My Friend Dahmer by Derf Backderf
My rating: 4 of 5 stars
There's one image, right around the middle of the book, that will haunt me, I'm pretty sure. The adolescent Jeffrey Dahmer witnesses a classmate's serious injury and laughs. Derf Backderf was there. The artist went to school with Jeffrey Dahmer, the future serial killer. This book is a memoir and a reconstruction of those early days in Dahmer's life, up to and including his first murder -- though obviously Backderf relies on sources other than his own memories for that. Still, this book is all about hindsight, about the habit of human beings who find themselves to have been near an event -- tragedy specially -- or even, as here, evil, to piece together what memory and history can still tell us. That panel of Dahmer laughing at another boy's pain? That is a chilling image of a face without a soul, and Backderf knows it -- now.
Backderf's drawing style owes something to the humorists of the period -- mid to late Seventies -- described so perfectly in the book. There's a comedic heaviness to the characters: a thickness of line, heavy black shadows, and an awkward uniformity to their rectangular heads on their clumsy, elongated bodies. The National Lampoon is acknowledged in the text, and there is more than a suggestion of Gahan Wilson in Backderf's grotesques -- and of Mad Magazine's Don Martin and Basil Wolverton ("Lena the Hyena.") This can be a bit off-putting, at first, in such a straight-forward work of nonfiction; like watching Adam Sandler in a dramatic role. There's an emotional impact though that's not immediately apparent. This is what adolescence feels like. It's certainly what it felt like then; square, ugly, flat. Backderf's Dahmer looks almost nothing like the blandly handsome face from photographs. But then, this isn't really about that person, but an earlier, indeed, even sympathetic iteration of what will become a murderous predator. This younger Dahmer's blankness, his disconnection and his alien confusion and longing for contact, his weird sense of humor, and yes, his growing menace are all perfectly conveyed by the Tiki-faced cypher Backderf draws. Dahmer's eyes, when visible at all behind his big Aviator glasses, look either dead or dreadful. It works. When, as in the sequence mentioned above, Dahmer's cruelty and madness look out at the reader through the mask, the effect is far more chilling and representative of his very real menace than any photograph or more anatomically realistic drawing might have been. Monsters need deep shadows and dark lines.

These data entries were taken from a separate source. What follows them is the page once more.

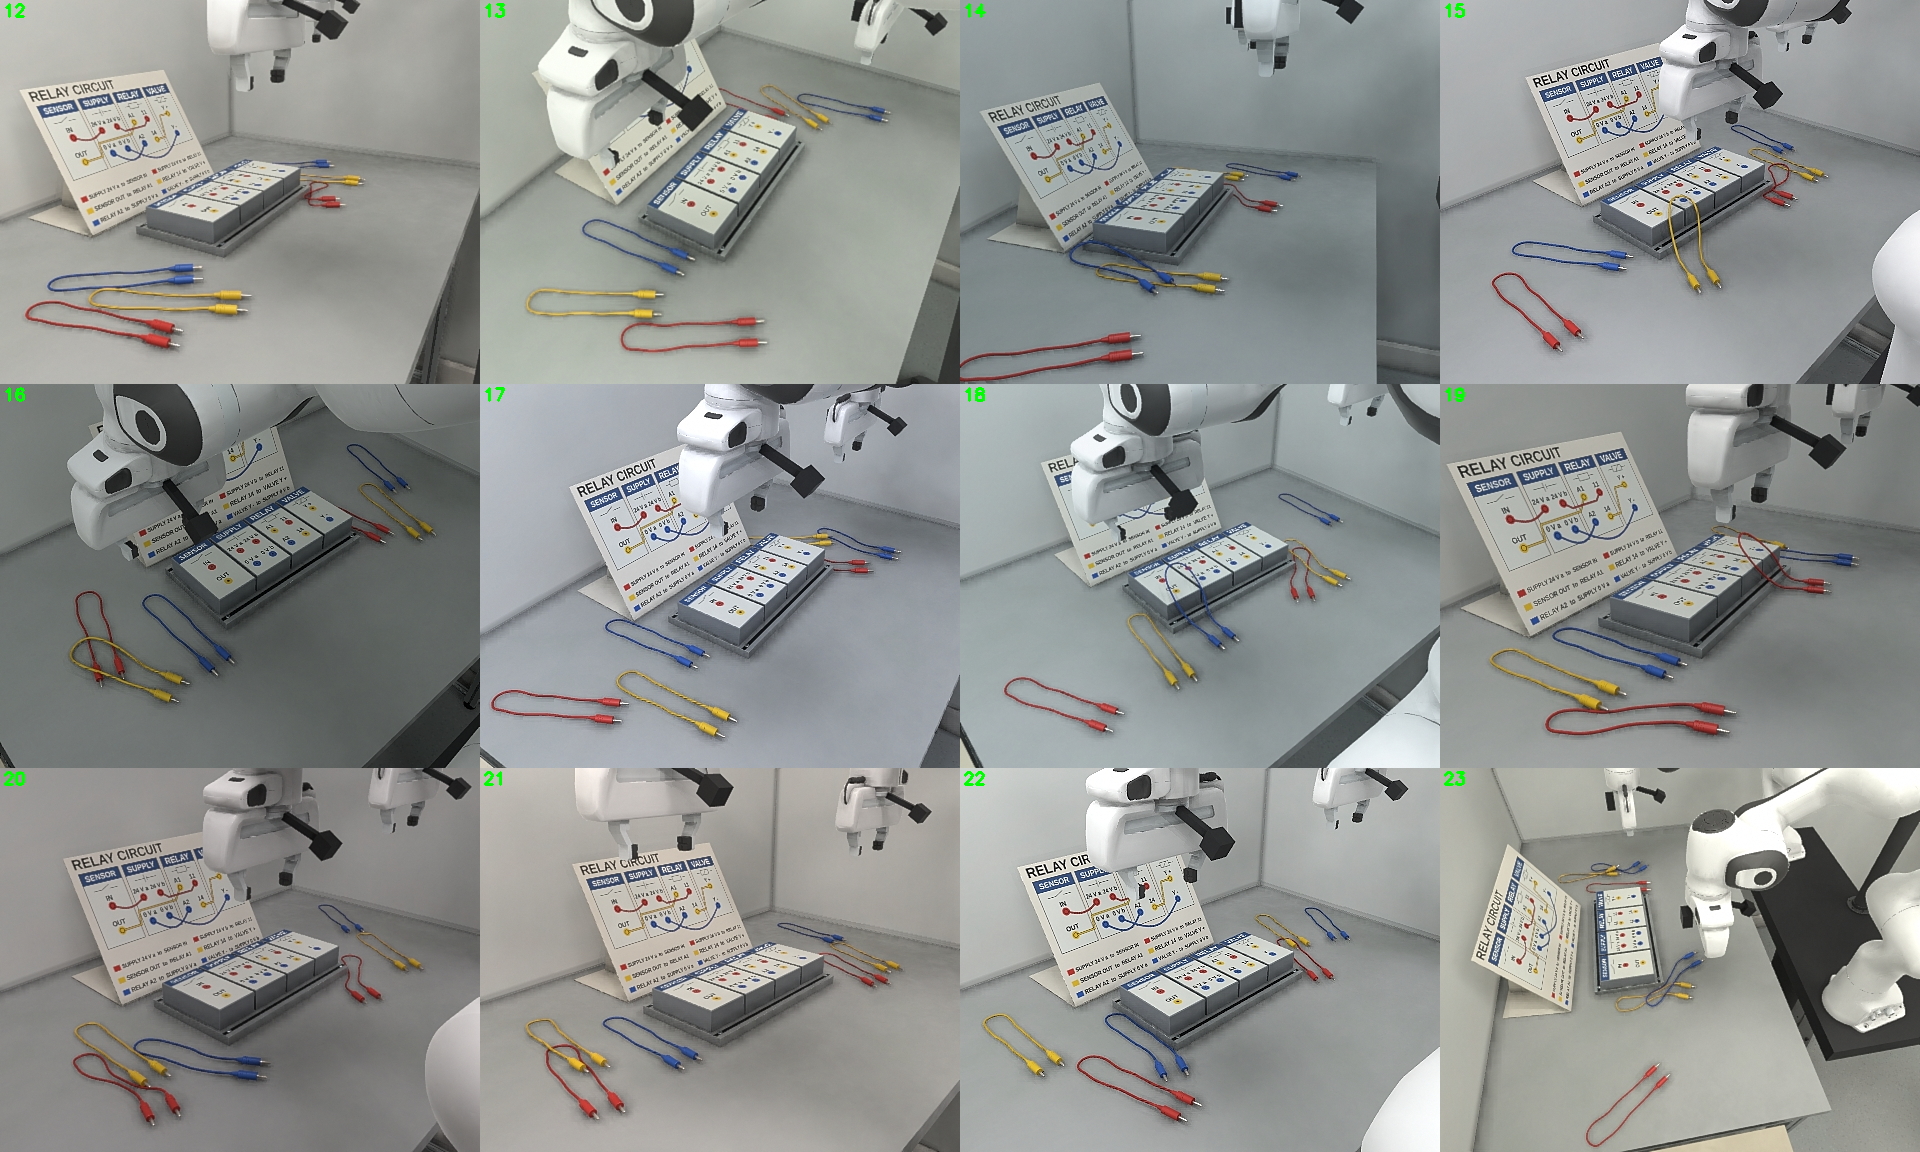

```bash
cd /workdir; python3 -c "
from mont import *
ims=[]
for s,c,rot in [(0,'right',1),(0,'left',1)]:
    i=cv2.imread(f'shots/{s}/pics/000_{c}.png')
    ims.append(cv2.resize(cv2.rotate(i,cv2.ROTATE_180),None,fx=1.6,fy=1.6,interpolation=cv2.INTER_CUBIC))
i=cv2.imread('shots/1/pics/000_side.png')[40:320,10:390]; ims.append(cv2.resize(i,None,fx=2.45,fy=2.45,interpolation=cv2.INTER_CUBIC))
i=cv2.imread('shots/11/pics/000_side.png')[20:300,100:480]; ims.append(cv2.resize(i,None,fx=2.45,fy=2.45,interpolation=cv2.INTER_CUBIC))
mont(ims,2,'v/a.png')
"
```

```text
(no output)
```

But then, Backderf is at some pains not to describe the Jeffrey Dahmer he knew as a boy as a monster. While always quick to acknowledge that Dahmer was lost from the moment he murdered, Backderf tries very hard to extend a real sympathy to the earlier Dahmer, still just a social outcast, a disturbed and disturbing weirdo who drinks every day to suppress his own growing demon. The author's sympathy seems perfectly genuine and far from misplaced. Jeffrey Dahmer was a boy that was never helped, as Backderf stresses throughout. Family, teachers, friends, everyone failed Jeffrey. (While that seems perfectly true, I'm not entirely convinced by Backderf that anyone can predict, let alone prevent a Dahmer. Nothing I've ever read on the subject suggests that there's anything much to be done for such people, and little enough to be done about them besides locking them away forever or killing them in their turn.)
The expanded format of this edition allows Backderf to not only tell as much of the story as he'd always intended, but also to provide extensive back-notes, and a very interesting forward detailing the the long history of his Dahmer comics. The finished work is remarkably able telling of a very dark, true story, and from a unique perspective. I've had no more memorable, or disturbing reading experience this year. I can't recommend this book enough.